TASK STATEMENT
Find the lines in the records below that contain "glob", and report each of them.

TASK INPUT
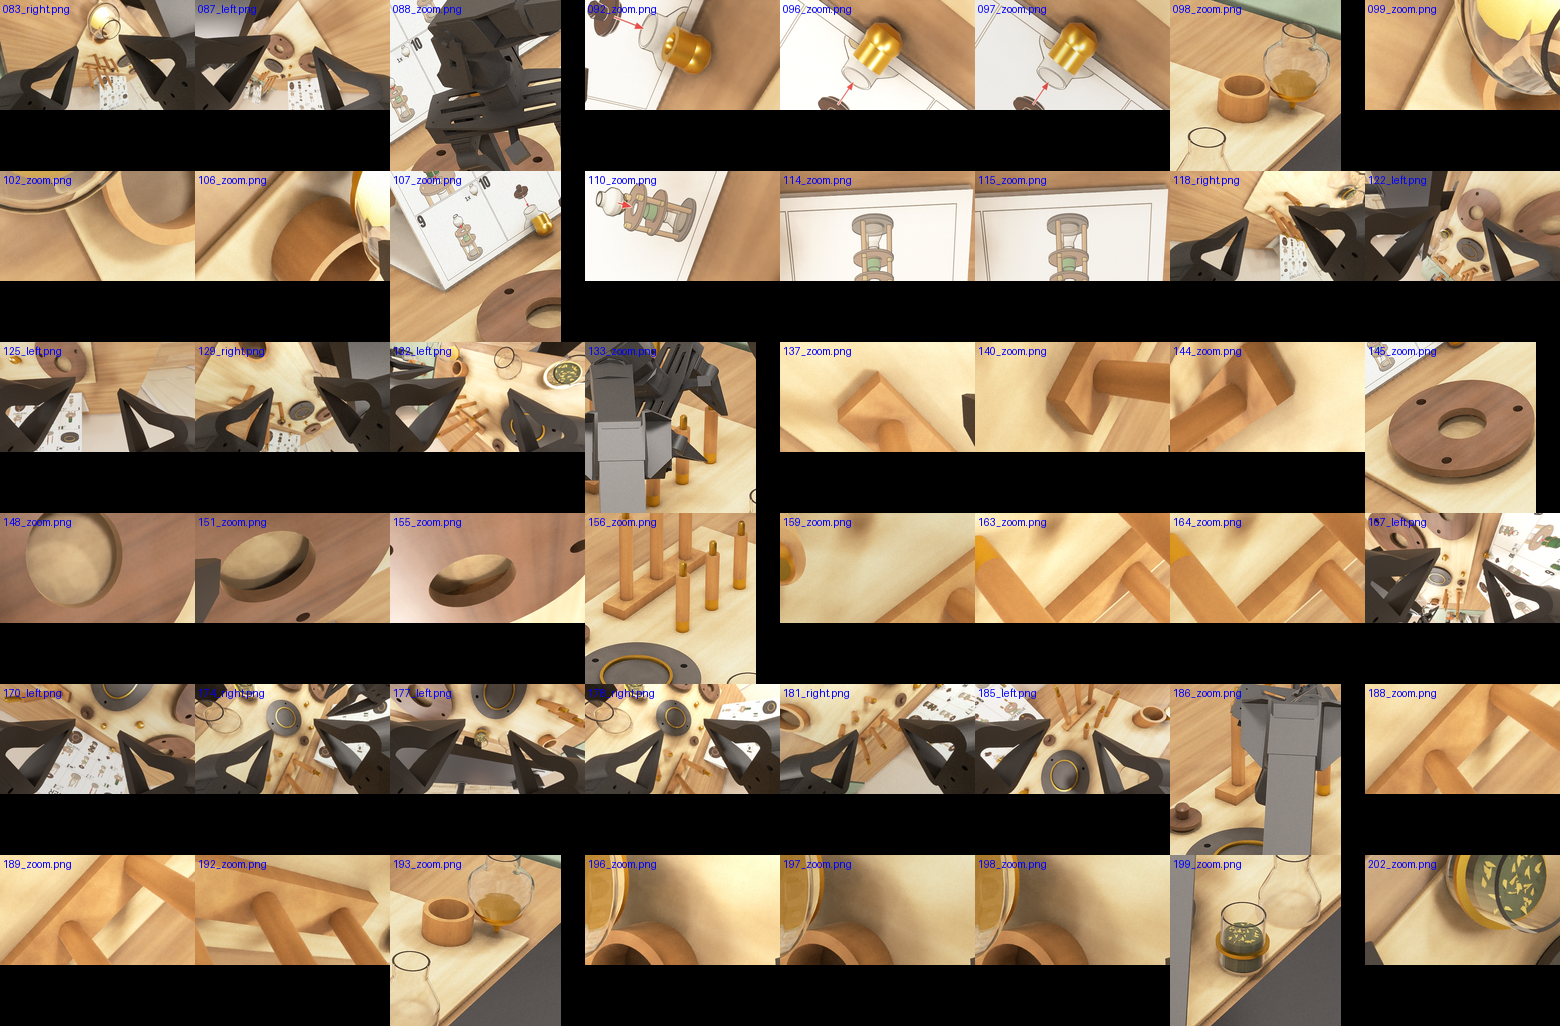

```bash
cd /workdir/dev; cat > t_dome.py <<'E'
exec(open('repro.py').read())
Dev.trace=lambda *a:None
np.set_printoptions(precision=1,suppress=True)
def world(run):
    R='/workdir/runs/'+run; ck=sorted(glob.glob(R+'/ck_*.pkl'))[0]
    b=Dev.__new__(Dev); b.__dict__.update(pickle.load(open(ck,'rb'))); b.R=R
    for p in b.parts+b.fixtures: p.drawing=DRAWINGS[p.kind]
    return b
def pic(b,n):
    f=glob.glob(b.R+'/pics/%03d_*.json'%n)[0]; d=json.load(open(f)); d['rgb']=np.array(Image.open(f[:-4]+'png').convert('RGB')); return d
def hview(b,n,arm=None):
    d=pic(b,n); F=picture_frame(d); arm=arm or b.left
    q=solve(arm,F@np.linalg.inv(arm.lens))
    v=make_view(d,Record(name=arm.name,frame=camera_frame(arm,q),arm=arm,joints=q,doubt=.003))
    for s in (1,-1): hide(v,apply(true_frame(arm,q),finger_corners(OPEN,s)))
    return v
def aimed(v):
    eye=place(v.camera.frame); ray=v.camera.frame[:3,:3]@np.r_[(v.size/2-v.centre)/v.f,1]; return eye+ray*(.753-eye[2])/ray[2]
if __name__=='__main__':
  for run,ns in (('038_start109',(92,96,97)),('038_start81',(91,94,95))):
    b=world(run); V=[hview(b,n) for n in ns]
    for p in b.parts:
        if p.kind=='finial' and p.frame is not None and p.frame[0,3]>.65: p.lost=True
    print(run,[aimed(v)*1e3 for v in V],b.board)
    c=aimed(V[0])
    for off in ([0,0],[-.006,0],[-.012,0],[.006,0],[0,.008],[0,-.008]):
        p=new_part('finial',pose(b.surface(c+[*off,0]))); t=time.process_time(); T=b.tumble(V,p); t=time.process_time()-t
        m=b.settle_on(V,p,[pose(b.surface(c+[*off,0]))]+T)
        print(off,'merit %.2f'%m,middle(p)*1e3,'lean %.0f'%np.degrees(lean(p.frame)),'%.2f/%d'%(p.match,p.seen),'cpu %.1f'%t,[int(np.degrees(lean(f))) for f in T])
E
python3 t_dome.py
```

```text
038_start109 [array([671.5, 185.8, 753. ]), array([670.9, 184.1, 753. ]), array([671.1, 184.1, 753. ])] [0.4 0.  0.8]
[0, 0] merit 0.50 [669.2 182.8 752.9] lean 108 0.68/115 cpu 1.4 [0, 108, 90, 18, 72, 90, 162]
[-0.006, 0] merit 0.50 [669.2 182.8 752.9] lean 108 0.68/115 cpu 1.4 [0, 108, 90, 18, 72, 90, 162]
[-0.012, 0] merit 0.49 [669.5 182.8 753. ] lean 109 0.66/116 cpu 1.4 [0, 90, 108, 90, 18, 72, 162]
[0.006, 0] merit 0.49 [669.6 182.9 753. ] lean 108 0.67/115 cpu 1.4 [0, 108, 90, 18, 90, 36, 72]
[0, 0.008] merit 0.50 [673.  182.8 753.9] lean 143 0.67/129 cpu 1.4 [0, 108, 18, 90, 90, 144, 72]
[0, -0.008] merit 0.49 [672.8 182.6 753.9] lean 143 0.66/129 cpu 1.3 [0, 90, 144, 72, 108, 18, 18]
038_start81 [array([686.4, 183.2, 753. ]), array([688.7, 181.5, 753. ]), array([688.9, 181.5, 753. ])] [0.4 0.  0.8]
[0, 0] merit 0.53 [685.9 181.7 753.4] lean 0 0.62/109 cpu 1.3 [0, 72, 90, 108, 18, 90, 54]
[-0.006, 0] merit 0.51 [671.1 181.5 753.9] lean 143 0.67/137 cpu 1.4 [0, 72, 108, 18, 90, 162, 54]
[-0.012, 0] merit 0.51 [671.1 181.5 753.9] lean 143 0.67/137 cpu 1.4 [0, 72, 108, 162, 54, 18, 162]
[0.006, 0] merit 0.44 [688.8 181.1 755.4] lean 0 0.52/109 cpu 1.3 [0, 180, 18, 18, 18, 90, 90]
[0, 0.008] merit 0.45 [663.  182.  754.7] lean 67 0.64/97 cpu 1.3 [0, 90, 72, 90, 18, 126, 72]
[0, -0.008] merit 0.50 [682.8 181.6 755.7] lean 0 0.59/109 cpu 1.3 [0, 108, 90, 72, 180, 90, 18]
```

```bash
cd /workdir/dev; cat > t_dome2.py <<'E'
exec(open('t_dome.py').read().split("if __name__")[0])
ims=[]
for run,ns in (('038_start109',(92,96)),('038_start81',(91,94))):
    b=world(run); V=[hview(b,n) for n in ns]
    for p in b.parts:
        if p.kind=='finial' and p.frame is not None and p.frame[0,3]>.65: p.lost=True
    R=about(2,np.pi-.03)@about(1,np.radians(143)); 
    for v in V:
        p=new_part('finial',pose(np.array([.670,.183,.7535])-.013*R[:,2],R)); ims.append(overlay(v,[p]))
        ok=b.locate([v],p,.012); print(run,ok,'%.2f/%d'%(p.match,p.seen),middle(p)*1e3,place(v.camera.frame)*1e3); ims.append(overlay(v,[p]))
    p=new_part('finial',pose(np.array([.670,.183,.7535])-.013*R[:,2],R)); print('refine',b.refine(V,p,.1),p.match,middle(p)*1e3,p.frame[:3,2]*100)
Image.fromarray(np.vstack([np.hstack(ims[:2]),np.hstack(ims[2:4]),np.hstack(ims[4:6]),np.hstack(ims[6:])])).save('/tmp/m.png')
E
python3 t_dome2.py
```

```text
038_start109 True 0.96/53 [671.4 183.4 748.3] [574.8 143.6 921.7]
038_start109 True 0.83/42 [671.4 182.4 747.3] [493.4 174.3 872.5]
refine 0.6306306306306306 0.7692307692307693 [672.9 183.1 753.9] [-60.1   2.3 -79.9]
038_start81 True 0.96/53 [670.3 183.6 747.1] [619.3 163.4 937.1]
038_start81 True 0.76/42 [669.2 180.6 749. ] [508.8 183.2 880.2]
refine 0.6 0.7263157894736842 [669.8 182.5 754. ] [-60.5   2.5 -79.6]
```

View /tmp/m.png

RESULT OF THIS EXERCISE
    R='/workdir/runs/'+run; ck=sorted(glob.glob(R+'/ck_*.pkl'))[0]
    f=glob.glob(b.R+'/pics/%03d_*.json'%n)[0]; d=json.load(open(f)); d['rgb']=np.array(Image.open(f[:-4]+'png').convert('RGB')); return d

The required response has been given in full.